Gabriel Chin
October 19, 1981 12:00 PM

Benjamin Franklin said that fish and guests stink after three days, but then he never met Peter Falcione, 39, of Norwalk, Conn. At Falcione’s Norwalk Aquarium Fish Hotel, the guests are fish and, he says wryly, strictly up scale—”the kind that come from private schools. Most are quiet and well behaved. They don’t steal towels.”

So far as Falcione knows, his is the only hostelry of its type in America, and it evolved more out of accommodation than intent. “Every aquarium takes in fish for special customers,” he explains, “but I found I had so many that my selling space was restricted. So I started the hotel in 1978.”

His guests are checked in because their owners are away or because of house painting (the fumes can be fatal to sensitive tropical fish). Among his more unusual boarders have been a two-foot nurse shark whose aquarium was under repair and a free-spirited octopus whose owner feared it might climb out of its home tank while she was out of town.
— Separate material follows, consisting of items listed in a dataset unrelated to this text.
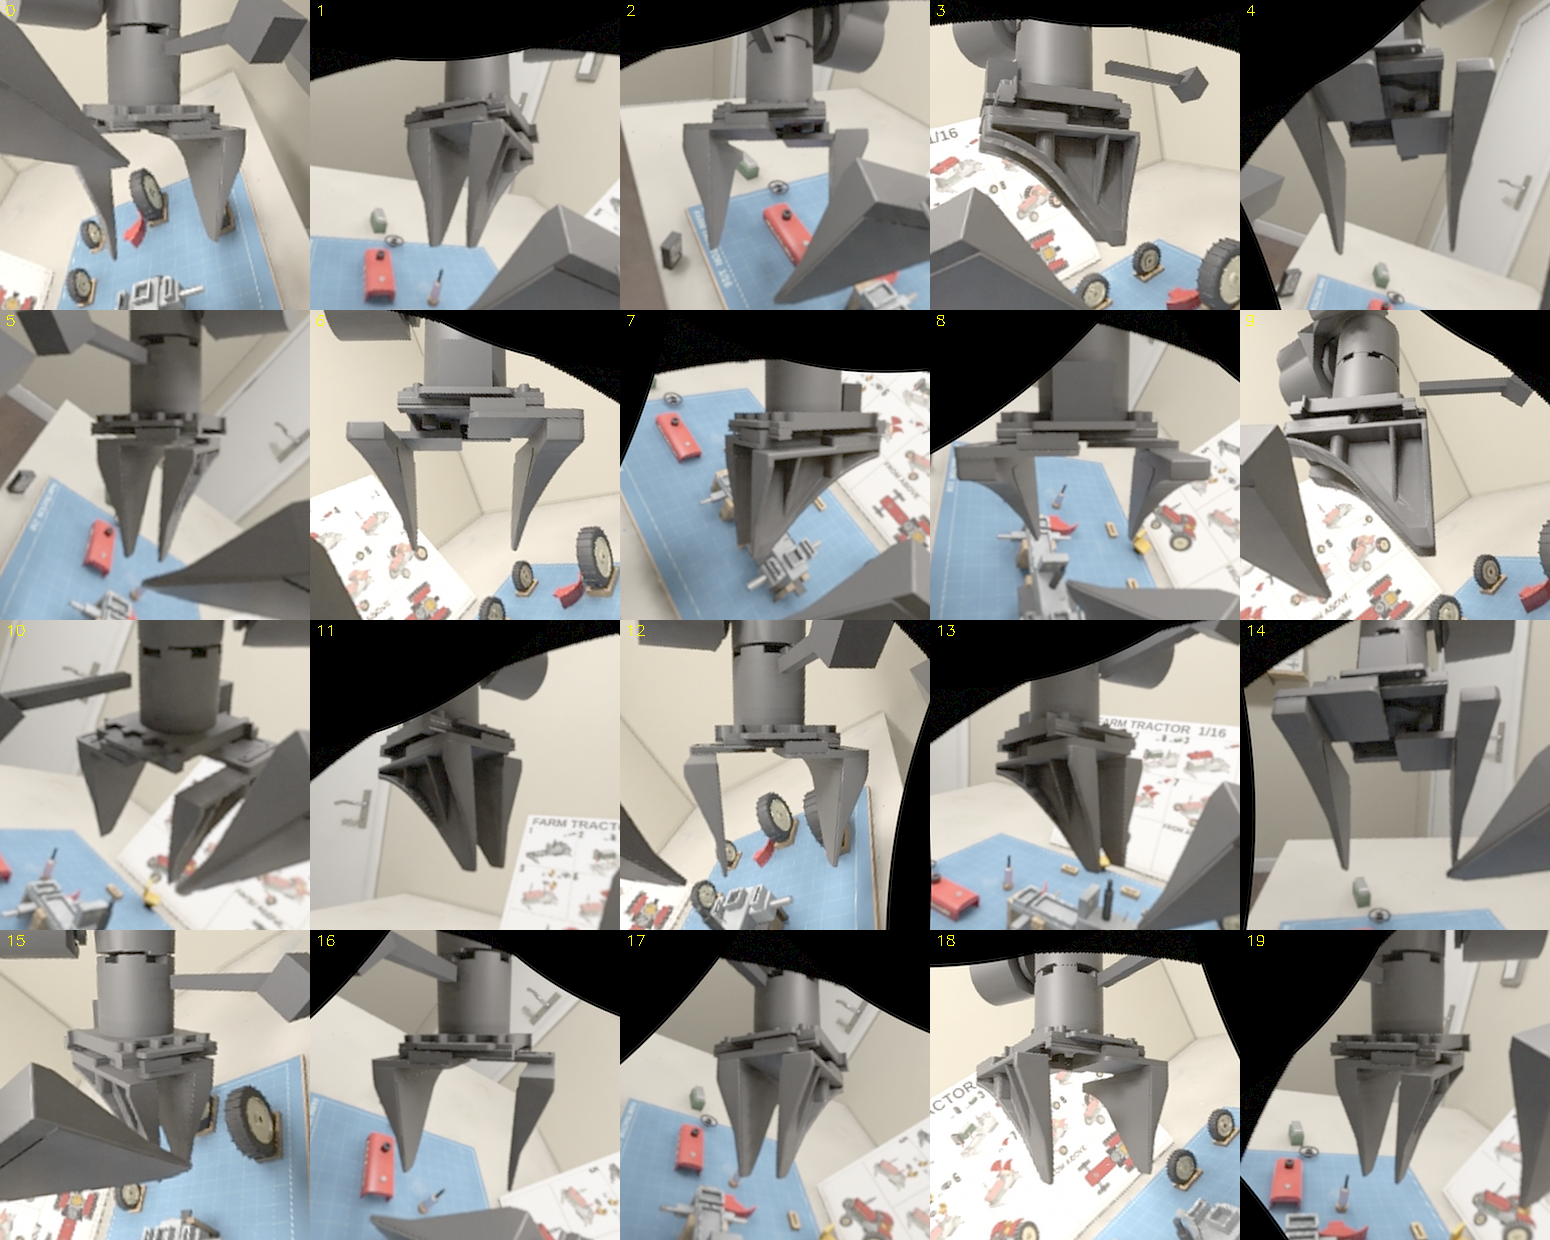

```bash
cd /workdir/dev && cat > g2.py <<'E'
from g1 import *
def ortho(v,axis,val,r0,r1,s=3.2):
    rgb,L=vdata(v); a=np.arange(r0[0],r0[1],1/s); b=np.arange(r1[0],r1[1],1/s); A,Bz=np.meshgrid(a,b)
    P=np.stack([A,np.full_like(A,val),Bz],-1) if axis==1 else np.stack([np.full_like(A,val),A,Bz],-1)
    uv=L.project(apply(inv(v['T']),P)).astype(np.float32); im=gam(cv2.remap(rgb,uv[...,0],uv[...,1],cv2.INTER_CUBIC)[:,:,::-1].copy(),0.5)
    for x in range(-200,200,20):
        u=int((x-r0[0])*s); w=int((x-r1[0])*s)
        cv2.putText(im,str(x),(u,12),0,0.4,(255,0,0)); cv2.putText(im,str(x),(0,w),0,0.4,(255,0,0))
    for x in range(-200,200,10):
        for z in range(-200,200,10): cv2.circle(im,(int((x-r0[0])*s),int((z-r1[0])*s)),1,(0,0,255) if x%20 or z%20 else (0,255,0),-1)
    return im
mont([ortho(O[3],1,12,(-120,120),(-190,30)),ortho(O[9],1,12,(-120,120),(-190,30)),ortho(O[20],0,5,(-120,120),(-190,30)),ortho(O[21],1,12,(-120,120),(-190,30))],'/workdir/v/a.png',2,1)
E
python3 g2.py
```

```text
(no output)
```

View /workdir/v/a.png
Weekly rates on the American plan (two feedings daily) start, aptly, at a fin ($5) for 10-gallon accommodations and run up to $60 for the spacious (55 gallons) Neptune Suite, complete with complimentary coral. Reservations are required at the 32-unit hotel; major credit cards are accepted. “If a guest’s bill is overdue,” deadpans the innkeeper, “we sell him.”
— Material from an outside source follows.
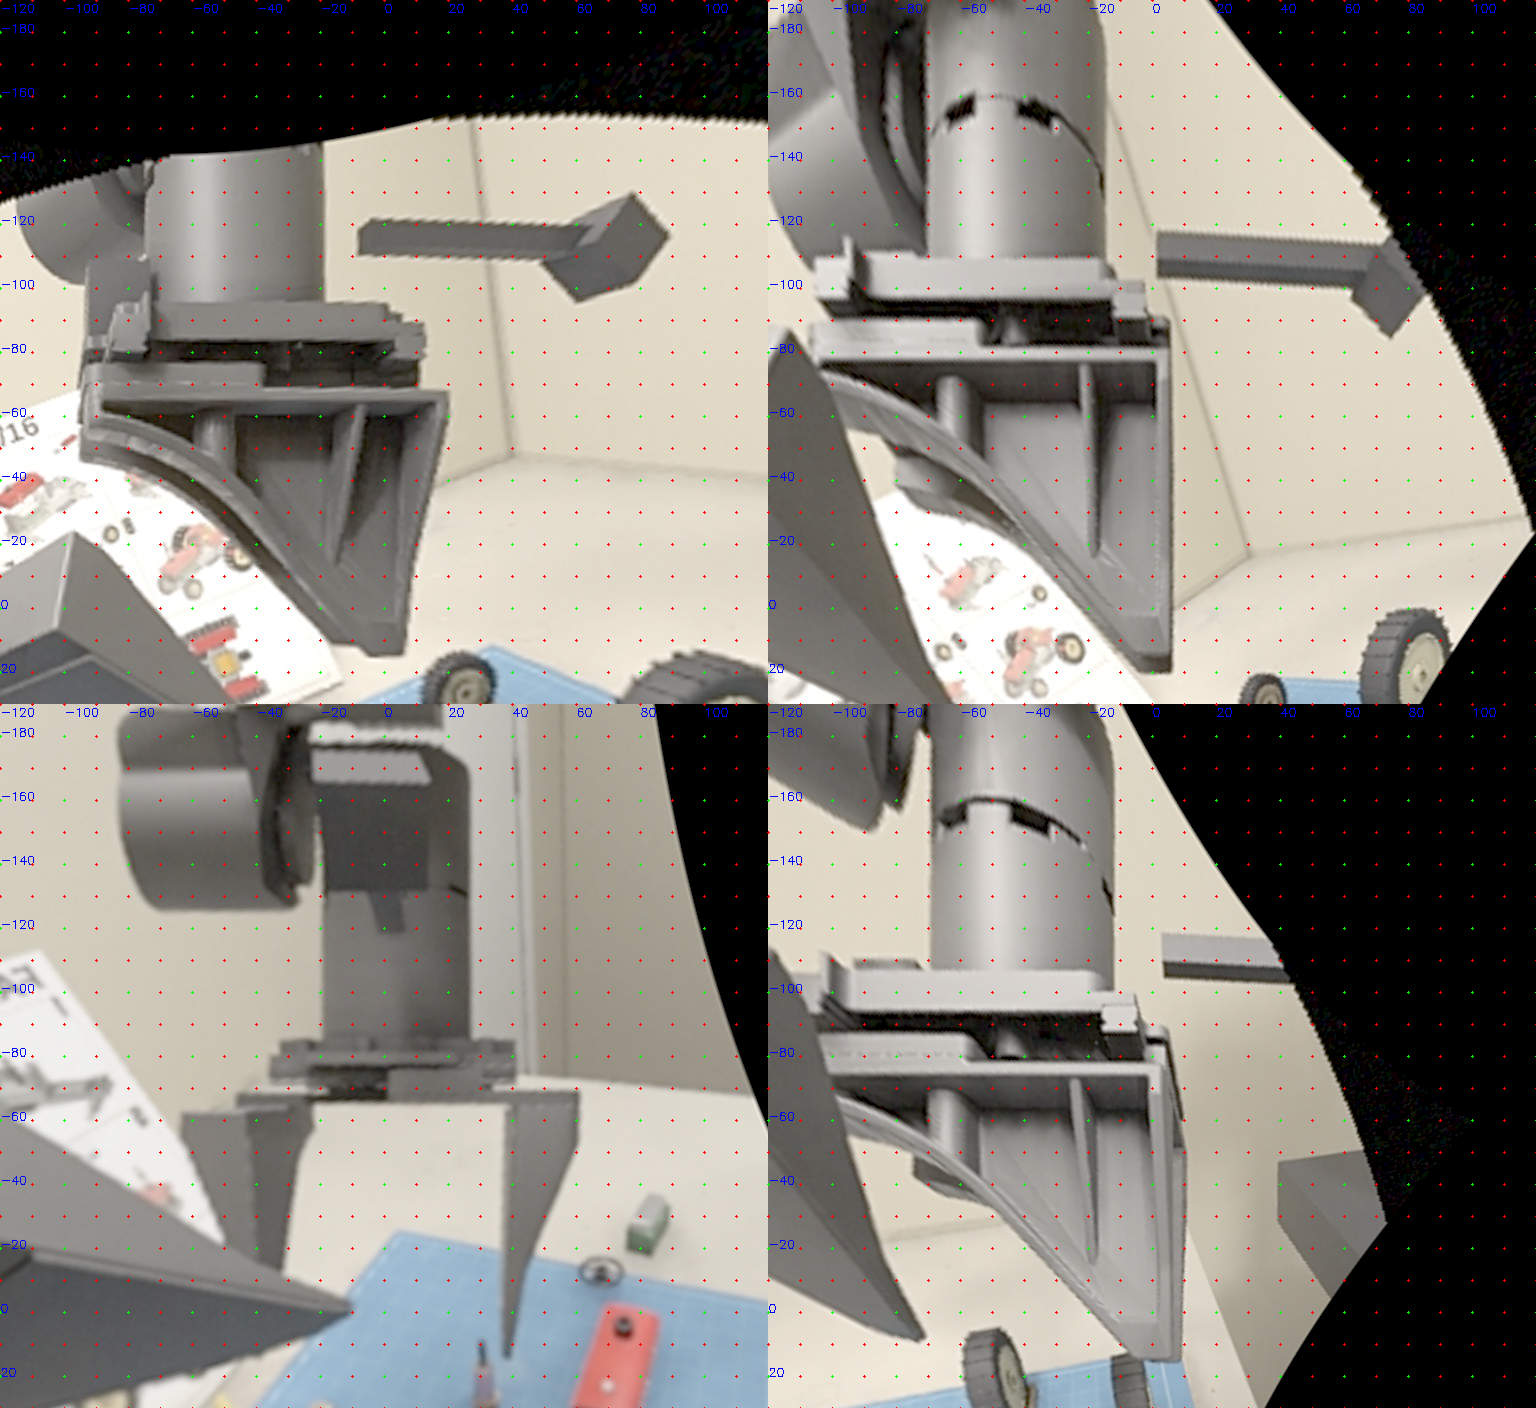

Falcione, whose mother ran a tropical-fish store in Philadelphia, attended Temple University and worked as a salesman before he and his wife, Patricia, moved to Norwalk in 1964 and bought the aquarium store five years later. The fish hotel, he concedes, is not a big money-maker, though bookings doubled in the past year.
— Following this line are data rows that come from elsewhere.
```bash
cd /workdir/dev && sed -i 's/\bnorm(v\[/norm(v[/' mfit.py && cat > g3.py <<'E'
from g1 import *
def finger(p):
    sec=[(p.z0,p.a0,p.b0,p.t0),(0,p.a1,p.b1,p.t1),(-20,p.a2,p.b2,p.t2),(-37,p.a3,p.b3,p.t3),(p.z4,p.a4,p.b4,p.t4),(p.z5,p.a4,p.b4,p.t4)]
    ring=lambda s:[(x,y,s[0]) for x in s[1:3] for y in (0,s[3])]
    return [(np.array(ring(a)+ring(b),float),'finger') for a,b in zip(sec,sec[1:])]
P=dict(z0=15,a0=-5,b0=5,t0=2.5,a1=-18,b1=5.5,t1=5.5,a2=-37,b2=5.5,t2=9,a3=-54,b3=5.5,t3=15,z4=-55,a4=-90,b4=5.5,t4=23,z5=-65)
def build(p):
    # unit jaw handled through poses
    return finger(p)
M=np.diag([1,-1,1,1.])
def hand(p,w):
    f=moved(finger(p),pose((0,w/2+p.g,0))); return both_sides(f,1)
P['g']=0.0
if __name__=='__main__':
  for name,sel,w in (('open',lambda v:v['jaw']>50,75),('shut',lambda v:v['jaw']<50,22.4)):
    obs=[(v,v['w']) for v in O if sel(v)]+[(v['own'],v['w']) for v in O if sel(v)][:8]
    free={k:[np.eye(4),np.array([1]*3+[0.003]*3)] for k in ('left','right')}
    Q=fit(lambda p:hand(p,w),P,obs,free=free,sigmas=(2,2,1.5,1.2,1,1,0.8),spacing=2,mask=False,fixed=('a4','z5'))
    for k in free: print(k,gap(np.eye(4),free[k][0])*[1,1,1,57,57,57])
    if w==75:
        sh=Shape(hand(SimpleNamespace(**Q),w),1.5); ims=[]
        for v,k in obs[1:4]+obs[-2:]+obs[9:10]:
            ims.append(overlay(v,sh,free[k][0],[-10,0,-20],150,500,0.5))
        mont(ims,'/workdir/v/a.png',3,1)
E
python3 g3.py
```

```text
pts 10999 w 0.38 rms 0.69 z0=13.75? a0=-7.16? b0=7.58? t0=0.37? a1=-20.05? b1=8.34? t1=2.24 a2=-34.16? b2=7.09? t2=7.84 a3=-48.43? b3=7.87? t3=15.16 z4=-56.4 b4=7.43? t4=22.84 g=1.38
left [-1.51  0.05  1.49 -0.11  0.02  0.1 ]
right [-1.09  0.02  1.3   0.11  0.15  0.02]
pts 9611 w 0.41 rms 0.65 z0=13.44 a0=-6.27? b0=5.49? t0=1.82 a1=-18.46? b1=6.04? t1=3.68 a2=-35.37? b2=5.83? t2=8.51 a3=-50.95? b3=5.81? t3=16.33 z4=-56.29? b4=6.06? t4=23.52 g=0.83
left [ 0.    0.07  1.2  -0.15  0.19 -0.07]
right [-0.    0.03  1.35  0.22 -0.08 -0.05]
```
Hotel amenities include custom matching of water with a guest’s home aquarium and an around-the-clock temperature-monitoring system. Delicacies include a high-protein menu of worms and brine shrimp or a health-food diet of plants. Guests almost always check out healthy. “We’ve only lost two,” Falcione says, “and both were inexpensive fish, so I replaced them. And,” he adds with a conspiratorial wink, “their owners didn’t even know.”